Outra dificuldade é que o país lida com a pandemia de modo heterogêneo, com respostas às vezes contrárias para situações similares, como o aumento do número de óbitos. “Essa heterogeneidade nos estados, que adotam medidas diferentes, pode até passar uma impressão de que o Brasil está em uma situação mais uniforme, o que não é verdade”, diz o pesquisador.
Naturalização de mortes
“A gente vê que o Brasil permanece nesse platô [de mil mortes diárias] e falam como se o platô fosse um controle da pandemia, o que não é”, argumenta Tatiane. “Quando a gente naturaliza 100 mil óbitos, é como se não houvesse alternativa”, compara. “E existe alternativa, existem políticas de controle da pandemia que podem ser adotadas”.

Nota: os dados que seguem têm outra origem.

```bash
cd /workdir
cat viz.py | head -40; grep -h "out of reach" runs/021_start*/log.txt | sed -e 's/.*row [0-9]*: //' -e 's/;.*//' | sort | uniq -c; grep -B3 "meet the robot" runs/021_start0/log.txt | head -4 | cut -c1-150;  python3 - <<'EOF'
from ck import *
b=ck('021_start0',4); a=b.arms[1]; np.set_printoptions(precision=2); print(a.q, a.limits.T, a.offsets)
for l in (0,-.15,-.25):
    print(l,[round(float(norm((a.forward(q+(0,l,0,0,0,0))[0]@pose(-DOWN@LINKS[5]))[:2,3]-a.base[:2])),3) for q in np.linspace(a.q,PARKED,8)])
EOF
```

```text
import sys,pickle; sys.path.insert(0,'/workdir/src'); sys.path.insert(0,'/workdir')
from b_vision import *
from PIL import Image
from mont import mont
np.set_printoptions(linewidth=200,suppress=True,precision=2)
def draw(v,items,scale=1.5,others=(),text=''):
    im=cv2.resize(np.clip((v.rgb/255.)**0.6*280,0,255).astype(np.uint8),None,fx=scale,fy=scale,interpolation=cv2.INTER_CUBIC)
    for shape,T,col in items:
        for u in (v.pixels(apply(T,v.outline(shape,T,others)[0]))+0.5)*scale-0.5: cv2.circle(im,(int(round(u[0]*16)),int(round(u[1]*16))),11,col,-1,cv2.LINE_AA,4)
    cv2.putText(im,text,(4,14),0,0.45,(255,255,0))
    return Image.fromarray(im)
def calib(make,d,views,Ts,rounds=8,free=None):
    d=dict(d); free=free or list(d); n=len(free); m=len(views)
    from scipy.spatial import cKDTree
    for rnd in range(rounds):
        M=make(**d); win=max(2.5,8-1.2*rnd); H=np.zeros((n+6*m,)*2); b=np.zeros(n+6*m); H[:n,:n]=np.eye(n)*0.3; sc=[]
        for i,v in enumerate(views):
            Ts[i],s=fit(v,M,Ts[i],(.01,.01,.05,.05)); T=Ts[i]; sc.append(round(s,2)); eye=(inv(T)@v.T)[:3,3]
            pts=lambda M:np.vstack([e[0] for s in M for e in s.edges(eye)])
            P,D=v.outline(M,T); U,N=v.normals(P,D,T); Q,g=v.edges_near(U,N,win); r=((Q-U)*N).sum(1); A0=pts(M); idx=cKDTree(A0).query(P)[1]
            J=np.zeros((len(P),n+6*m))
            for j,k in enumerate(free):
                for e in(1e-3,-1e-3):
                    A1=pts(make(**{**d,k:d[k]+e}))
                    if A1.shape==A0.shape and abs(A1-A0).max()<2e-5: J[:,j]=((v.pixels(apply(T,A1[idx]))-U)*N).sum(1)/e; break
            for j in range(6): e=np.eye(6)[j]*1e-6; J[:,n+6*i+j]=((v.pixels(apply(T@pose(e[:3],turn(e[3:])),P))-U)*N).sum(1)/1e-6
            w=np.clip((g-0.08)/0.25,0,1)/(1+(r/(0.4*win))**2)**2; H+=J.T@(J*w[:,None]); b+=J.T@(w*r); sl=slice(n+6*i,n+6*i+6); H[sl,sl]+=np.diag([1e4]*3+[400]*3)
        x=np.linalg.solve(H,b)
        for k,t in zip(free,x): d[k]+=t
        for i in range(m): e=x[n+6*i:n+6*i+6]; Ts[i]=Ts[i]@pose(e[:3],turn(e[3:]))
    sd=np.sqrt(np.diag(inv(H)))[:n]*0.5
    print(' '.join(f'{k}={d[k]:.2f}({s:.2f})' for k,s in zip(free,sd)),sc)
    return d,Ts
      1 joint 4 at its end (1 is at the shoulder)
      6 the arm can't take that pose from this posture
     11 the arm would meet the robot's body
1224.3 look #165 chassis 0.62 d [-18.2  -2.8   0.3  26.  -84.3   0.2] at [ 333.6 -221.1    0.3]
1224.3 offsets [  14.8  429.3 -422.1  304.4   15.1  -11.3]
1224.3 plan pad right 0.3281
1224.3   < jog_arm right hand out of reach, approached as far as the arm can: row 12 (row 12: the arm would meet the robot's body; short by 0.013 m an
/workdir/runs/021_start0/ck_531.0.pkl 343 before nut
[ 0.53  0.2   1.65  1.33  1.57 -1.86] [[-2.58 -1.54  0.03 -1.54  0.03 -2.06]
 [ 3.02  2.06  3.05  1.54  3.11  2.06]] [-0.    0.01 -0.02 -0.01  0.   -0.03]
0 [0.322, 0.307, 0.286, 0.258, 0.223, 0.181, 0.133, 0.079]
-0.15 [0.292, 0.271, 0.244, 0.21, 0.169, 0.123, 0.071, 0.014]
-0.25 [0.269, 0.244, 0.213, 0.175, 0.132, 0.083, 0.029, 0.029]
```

As recomendações da rede são baseadas nos casos de países que obtiveram maior êxito na contenção do surto, combinadas às recomendações da Organização Mundial da Saúde (OMS) e do Instituto de Saúde Global de Harvard.
Testes
No levantamento, a rede confirmou também que ainda há um baixo índice de testes em massa no país. Os pesquisadores sustentam que o controle eficaz da doença depende diretamente da aplicação de testes em massa para um mapeamento da movimentação do vírus, segundo critérios da Organização Mundial da Saúde (OMS) e do Centro de Controle de Doenças dos Estados Unidos (CDC). A falta de testes em massa, ou um número de testagem insuficiente, prejudica toda estratégia de combate à pandemia.
Para Tatiane de Souza, é necessário uma combinação de políticas, com a aplicação de testes e rastreamento de casos para controle da transmissão, e a manutenção das medidas de isolamento. E em alguns casos, argumenta, até de “intensificá-las”. Além disso, é preciso unificar os discursos entre as autoridades. “Se conseguíssemos uniformizar a informação.. Entendemos toda a dificuldade de [uma pessoa] ficar em casa. Mas quanto mais demorarmos para controlar essa pandemia, mais tempo de incerteza teremos”.
“É preciso que a gente veja e entenda com outros casos que vemos pelo mundo que é possível enfrentar a pandemia com política pública. Essa política precisa ser adotada de forma séria e a informação precisa ser passada para a população”, conclui Cantarelli.